Tutti sappiamo che, quando crollano delle abitazioni, operare in maniera rapida ed efficace è di fondamentale importanza per tentare di salvare delle vite umane. La prima cosa da fare è cercare di localizzare gli sfortunati individui colpiti dalla disgrazia. Poi occorre effettuare le operazioni con estrema cautela, per scongiurare il peggio. Il primo aspetto viene oggi gestito con l'ausilio di cani specializzati e di telecamere endoscopiche.

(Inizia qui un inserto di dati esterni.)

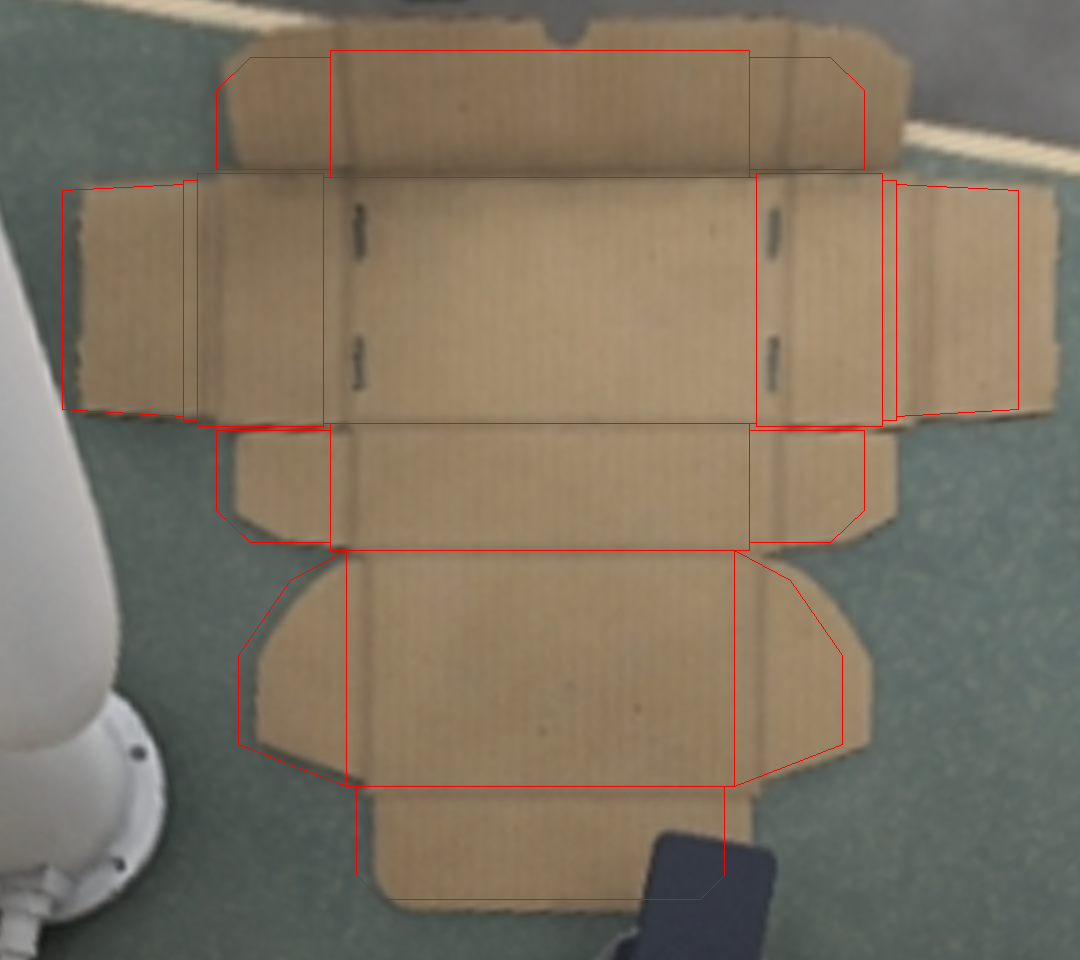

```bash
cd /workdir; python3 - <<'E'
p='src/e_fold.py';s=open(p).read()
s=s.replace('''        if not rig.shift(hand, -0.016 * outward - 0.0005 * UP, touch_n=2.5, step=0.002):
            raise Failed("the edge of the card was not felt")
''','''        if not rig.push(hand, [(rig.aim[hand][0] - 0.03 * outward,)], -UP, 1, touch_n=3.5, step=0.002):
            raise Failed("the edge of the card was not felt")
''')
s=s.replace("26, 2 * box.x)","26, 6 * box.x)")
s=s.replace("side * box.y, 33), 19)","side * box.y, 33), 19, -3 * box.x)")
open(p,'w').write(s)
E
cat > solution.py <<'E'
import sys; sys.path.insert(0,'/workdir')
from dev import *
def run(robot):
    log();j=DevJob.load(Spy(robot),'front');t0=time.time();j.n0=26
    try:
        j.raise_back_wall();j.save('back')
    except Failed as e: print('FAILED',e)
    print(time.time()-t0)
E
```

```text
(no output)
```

In un futuro non troppo lontano le unità di soccorso potranno giovarsi anche del robot di cui ci stiamo occupando, concepito per queste missioni. Il modello, pesante solo 28 grammi, mostra doti di grande agilità e può coprire una distanza di 140 centimetri in tutte le direzioni. Può inoltre salire fine a tre metri di altezza. Perché l'impiego vada a buon fine è necessario ricorrere a una batteria di questi apparecchi, da utilizzare in gran numero sugli scenari operativi, dove possono mappare il quadro con rappresentazioni 3D delle macerie e individuare l'eventuale presenza di corpi umani. Al momento non si sa a quali sensori il prototipo faccia appello per localizzare questi ultimi.